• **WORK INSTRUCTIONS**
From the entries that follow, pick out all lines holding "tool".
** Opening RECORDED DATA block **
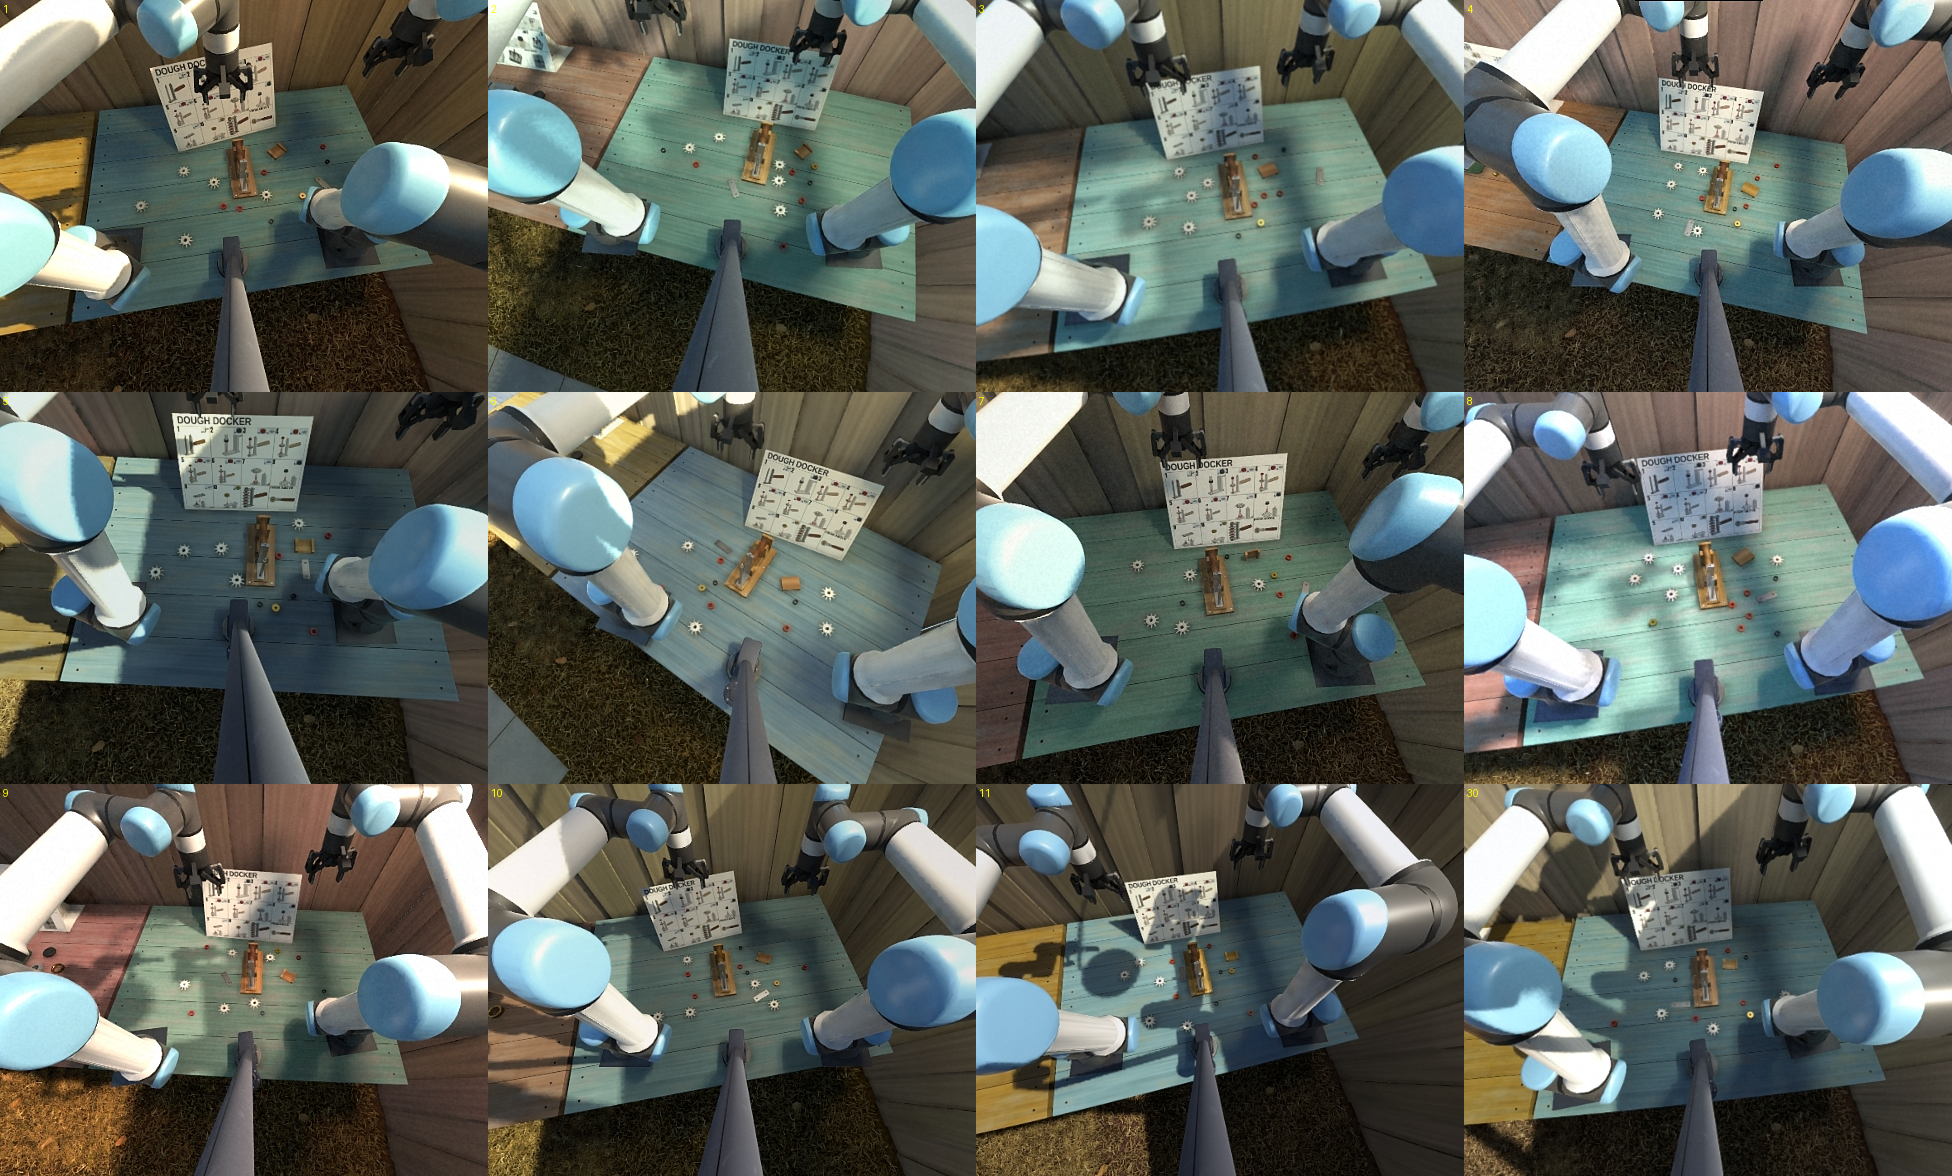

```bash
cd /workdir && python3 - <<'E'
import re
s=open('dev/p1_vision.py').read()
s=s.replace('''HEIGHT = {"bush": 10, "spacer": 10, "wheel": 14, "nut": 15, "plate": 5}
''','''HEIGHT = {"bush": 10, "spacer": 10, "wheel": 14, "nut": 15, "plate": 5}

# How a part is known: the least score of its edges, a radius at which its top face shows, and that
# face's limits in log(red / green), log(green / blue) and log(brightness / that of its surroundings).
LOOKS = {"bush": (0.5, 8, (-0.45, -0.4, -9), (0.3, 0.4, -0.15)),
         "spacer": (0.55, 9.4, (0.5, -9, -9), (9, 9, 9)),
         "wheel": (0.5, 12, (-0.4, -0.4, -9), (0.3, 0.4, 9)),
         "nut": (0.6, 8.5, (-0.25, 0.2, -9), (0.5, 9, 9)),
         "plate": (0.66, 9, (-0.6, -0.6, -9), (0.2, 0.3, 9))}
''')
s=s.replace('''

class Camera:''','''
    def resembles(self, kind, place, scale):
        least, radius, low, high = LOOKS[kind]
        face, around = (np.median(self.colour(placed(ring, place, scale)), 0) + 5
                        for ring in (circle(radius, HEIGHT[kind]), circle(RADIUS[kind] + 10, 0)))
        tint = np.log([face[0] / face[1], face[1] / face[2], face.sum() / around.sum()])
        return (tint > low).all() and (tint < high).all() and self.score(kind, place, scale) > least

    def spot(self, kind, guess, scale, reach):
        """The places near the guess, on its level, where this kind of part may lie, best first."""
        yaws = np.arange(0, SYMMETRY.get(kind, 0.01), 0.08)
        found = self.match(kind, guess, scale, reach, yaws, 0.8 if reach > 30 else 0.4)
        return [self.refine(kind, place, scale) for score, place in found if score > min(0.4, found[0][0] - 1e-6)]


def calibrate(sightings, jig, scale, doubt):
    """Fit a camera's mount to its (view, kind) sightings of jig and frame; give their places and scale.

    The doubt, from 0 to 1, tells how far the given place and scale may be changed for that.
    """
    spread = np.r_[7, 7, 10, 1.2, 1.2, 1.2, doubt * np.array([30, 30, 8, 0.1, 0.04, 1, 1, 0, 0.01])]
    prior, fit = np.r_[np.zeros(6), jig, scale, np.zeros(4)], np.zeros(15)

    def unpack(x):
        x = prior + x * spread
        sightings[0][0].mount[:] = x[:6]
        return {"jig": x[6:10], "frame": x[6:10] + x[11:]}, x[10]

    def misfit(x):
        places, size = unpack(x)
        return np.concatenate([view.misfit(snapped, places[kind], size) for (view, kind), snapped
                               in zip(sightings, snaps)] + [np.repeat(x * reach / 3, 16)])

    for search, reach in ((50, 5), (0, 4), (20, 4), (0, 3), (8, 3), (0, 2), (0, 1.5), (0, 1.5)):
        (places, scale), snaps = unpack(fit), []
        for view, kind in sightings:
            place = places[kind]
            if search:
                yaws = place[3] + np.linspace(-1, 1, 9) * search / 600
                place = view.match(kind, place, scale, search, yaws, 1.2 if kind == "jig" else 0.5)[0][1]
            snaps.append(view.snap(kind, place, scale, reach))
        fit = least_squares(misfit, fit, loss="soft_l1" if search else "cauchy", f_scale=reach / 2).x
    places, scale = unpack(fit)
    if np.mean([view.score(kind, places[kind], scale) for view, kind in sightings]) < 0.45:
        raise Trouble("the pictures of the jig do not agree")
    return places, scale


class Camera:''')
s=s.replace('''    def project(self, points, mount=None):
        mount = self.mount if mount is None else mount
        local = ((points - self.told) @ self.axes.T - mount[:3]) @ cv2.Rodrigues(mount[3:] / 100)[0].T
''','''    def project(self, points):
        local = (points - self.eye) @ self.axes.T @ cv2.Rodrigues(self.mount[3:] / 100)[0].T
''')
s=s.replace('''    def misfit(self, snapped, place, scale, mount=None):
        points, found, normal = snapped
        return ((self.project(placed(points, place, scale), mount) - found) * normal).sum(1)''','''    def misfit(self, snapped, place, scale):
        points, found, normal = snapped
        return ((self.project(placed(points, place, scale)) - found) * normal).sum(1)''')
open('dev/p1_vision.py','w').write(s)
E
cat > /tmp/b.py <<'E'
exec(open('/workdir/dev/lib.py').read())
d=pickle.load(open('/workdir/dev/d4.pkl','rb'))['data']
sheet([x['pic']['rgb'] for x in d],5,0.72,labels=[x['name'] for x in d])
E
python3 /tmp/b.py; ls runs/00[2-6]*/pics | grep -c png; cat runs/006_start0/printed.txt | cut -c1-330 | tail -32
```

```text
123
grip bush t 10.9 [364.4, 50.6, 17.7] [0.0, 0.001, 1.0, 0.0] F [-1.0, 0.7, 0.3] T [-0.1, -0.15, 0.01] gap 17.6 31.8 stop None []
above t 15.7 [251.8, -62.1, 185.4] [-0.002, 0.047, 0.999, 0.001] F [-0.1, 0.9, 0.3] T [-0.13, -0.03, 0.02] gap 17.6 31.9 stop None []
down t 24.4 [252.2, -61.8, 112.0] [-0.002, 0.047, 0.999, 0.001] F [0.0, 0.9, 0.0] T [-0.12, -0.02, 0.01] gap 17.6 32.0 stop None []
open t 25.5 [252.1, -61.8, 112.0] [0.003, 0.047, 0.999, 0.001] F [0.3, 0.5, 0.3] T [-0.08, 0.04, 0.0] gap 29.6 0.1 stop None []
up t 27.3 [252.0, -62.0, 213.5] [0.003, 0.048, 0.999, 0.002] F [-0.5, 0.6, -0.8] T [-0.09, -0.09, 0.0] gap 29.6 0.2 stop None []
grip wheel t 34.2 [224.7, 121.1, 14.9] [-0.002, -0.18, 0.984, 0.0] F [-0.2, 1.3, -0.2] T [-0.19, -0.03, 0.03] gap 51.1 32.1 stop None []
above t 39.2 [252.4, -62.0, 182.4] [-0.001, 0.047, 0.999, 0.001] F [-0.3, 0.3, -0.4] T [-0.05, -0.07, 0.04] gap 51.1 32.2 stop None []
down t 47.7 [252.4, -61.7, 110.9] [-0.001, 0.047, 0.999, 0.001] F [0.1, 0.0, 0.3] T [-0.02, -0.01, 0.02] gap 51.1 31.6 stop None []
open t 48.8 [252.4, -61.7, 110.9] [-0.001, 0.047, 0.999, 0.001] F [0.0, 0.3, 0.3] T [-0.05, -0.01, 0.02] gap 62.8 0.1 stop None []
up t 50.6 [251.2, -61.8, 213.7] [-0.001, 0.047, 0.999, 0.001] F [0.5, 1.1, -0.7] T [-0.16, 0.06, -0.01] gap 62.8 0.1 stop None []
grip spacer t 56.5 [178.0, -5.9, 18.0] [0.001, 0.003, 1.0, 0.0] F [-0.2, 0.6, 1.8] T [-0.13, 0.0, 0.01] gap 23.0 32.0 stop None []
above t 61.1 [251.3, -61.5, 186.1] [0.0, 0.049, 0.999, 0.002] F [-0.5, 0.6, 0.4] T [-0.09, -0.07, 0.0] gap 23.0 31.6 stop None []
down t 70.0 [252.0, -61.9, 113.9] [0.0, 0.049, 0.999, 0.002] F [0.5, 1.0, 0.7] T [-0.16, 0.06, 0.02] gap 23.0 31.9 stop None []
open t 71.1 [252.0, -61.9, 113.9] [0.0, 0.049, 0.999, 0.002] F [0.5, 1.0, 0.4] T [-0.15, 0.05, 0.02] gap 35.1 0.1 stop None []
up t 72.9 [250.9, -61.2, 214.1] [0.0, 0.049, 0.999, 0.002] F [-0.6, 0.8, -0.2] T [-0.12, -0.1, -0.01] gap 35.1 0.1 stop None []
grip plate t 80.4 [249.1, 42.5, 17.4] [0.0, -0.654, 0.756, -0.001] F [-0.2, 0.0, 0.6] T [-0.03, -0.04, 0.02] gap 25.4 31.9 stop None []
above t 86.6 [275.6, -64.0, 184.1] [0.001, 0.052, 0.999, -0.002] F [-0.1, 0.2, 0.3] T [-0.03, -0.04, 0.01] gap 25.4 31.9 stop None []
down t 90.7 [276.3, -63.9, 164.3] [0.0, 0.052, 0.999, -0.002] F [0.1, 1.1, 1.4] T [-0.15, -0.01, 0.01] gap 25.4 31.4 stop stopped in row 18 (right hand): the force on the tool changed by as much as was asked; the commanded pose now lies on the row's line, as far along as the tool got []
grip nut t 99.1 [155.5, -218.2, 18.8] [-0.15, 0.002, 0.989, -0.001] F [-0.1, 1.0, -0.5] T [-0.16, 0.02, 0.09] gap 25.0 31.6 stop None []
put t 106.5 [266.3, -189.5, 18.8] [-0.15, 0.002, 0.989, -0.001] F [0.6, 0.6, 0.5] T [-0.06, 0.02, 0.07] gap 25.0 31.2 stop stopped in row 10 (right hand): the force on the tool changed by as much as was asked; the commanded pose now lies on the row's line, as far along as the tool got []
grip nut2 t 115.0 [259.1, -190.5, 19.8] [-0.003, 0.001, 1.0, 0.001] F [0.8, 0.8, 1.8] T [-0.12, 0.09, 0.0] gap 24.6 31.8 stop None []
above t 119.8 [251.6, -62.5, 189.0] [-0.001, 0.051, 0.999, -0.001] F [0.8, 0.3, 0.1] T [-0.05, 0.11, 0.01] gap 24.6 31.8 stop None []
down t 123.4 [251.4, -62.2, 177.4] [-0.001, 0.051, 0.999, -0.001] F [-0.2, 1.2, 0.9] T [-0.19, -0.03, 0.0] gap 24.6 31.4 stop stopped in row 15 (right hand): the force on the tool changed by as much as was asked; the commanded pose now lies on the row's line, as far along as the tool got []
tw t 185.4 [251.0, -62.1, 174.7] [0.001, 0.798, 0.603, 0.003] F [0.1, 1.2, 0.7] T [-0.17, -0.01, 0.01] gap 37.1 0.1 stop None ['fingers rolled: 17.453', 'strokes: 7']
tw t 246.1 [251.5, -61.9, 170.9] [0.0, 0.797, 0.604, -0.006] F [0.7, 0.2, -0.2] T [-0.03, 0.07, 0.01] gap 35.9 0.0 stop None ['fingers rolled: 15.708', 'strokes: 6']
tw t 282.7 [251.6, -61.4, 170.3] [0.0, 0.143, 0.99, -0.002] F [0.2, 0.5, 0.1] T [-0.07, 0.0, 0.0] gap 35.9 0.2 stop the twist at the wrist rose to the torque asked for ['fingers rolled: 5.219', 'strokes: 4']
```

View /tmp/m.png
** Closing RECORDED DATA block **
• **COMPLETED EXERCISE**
down t 90.7 [276.3, -63.9, 164.3] [0.0, 0.052, 0.999, -0.002] F [0.1, 1.1, 1.4] T [-0.15, -0.01, 0.01] gap 25.4 31.4 stop stopped in row 18 (right hand): the force on the tool changed by as much as was asked; the commanded pose now lies on the row's line, as far along as the tool got []
put t 106.5 [266.3, -189.5, 18.8] [-0.15, 0.002, 0.989, -0.001] F [0.6, 0.6, 0.5] T [-0.06, 0.02, 0.07] gap 25.0 31.2 stop stopped in row 10 (right hand): the force on the tool changed by as much as was asked; the commanded pose now lies on the row's line, as far along as the tool got []
down t 123.4 [251.4, -62.2, 177.4] [-0.001, 0.051, 0.999, -0.001] F [-0.2, 1.2, 0.9] T [-0.19, -0.03, 0.0] gap 24.6 31.4 stop stopped in row 15 (right hand): the force on the tool changed by as much as was asked; the commanded pose now lies on the row's line, as far along as the tool got []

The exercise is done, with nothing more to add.